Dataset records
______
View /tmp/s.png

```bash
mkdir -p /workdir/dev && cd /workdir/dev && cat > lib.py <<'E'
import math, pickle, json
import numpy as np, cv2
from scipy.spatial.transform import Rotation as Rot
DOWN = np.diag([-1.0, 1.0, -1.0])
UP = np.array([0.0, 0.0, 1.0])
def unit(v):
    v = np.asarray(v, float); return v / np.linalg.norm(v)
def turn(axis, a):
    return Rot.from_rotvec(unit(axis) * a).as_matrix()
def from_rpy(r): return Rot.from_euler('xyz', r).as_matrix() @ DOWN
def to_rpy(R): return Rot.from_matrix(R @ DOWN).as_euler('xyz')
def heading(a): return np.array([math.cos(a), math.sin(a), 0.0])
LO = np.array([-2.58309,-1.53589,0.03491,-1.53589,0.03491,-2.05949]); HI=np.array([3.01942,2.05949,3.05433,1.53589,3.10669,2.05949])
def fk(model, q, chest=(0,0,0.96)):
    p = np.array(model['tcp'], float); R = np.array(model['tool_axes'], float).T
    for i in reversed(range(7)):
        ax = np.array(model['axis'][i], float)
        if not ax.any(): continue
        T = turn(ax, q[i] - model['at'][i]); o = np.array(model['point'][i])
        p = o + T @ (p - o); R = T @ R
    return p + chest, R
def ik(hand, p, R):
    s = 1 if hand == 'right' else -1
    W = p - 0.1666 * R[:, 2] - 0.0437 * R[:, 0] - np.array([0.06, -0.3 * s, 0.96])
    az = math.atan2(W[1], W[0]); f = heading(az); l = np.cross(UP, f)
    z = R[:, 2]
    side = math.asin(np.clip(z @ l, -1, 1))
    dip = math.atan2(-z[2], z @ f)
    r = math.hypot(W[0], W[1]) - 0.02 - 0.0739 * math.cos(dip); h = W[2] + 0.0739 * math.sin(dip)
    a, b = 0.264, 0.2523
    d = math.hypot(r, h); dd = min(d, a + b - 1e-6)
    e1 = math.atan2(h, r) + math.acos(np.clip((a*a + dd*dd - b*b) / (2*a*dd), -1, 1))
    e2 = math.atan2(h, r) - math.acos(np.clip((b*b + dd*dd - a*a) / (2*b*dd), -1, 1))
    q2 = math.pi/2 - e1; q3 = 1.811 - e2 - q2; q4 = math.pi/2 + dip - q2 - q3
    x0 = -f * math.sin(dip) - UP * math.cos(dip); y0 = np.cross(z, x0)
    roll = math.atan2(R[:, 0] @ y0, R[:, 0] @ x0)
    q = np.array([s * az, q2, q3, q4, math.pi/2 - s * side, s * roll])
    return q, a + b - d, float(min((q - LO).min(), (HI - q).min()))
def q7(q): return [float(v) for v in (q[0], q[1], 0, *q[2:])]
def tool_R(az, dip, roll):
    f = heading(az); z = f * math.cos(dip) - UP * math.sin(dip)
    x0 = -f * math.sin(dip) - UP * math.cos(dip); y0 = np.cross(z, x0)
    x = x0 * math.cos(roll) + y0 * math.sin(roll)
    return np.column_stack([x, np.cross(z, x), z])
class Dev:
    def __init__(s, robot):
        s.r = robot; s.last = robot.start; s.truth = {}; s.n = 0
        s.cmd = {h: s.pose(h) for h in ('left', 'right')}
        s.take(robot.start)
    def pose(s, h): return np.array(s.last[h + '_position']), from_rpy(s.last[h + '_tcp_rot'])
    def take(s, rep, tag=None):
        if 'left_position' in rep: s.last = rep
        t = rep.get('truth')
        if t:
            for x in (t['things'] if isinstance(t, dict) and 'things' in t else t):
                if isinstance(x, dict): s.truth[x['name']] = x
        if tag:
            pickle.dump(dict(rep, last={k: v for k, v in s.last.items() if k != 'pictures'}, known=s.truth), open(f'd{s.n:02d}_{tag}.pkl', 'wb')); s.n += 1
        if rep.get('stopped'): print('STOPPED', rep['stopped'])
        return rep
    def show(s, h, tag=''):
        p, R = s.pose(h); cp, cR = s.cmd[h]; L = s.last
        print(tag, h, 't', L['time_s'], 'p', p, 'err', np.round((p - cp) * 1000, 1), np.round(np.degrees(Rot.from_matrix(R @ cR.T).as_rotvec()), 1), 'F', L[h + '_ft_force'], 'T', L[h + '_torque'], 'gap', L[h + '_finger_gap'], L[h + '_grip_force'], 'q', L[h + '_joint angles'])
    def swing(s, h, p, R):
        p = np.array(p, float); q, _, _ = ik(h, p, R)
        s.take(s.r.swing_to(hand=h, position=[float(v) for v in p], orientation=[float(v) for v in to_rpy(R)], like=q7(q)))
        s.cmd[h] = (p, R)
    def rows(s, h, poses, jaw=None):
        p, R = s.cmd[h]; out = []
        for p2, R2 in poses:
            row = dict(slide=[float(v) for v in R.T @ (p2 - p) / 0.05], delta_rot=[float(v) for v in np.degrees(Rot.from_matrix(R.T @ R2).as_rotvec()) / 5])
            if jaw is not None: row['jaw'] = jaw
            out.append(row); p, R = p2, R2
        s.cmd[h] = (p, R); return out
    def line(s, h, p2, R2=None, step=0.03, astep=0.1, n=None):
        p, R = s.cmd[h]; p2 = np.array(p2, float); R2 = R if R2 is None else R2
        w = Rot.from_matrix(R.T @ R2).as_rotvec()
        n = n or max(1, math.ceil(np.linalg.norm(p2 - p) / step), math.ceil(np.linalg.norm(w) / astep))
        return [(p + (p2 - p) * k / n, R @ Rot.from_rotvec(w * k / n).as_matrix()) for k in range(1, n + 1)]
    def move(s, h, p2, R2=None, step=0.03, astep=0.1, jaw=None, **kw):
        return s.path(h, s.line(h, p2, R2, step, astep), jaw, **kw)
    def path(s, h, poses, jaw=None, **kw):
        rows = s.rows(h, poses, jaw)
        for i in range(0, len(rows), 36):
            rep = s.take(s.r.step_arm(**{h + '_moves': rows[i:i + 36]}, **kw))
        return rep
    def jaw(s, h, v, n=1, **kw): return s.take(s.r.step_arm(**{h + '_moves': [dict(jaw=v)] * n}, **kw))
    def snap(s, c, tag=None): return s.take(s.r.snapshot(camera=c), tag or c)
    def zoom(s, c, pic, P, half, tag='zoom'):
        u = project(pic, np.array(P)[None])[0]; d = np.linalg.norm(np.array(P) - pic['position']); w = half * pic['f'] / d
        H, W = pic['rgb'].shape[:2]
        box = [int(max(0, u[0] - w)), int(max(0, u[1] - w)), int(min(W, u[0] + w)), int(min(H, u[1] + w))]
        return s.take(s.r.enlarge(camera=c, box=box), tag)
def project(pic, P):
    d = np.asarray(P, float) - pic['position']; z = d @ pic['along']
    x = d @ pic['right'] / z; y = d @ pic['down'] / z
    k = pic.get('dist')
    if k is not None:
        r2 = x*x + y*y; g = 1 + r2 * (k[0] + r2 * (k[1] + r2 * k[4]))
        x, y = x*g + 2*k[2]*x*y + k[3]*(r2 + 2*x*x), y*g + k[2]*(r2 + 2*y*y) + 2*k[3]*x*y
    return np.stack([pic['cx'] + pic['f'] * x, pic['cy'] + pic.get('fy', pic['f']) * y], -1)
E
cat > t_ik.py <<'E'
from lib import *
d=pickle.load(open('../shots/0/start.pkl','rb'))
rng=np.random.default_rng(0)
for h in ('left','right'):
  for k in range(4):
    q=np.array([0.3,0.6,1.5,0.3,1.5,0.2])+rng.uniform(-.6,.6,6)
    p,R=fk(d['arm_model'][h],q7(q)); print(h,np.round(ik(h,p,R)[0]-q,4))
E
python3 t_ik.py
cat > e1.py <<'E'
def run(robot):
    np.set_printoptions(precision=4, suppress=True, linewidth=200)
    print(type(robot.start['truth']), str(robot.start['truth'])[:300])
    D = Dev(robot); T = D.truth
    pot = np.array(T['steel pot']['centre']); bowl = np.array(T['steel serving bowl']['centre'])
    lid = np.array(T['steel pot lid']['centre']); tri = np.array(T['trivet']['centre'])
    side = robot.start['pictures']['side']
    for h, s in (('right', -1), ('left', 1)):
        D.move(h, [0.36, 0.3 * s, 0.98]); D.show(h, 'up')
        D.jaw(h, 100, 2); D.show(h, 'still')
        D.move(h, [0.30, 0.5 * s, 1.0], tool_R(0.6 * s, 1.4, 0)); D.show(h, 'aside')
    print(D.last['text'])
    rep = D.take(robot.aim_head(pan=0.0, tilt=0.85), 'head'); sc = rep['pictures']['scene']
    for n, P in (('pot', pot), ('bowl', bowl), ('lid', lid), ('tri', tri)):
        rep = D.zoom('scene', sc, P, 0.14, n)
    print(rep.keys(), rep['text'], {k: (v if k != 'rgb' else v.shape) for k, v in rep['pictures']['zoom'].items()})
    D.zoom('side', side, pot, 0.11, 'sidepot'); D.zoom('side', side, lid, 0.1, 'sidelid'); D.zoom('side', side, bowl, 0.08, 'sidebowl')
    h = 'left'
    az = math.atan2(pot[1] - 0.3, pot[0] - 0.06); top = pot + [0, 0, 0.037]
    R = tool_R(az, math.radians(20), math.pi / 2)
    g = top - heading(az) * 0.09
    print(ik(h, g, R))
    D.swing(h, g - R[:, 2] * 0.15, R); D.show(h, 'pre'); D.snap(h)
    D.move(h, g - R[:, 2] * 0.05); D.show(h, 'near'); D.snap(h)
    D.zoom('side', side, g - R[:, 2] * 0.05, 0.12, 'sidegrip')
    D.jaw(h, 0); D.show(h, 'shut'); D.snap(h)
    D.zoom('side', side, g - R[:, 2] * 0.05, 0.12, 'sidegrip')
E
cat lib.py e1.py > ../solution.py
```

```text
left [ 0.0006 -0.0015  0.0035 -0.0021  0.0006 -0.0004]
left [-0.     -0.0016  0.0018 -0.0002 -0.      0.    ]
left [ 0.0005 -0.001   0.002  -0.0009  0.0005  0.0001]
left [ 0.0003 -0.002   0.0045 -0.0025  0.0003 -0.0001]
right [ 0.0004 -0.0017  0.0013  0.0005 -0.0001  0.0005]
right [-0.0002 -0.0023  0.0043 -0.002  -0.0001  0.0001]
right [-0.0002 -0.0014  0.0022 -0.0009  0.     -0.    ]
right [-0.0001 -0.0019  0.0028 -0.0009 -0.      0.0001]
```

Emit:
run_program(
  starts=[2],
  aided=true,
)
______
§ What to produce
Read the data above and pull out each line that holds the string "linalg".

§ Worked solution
    v = np.asarray(v, float); return v / np.linalg.norm(v)
        n = n or max(1, math.ceil(np.linalg.norm(p2 - p) / step), math.ceil(np.linalg.norm(w) / astep))
        u = project(pic, np.array(P)[None])[0]; d = np.linalg.norm(np.array(P) - pic['position']); w = half * pic['f'] / d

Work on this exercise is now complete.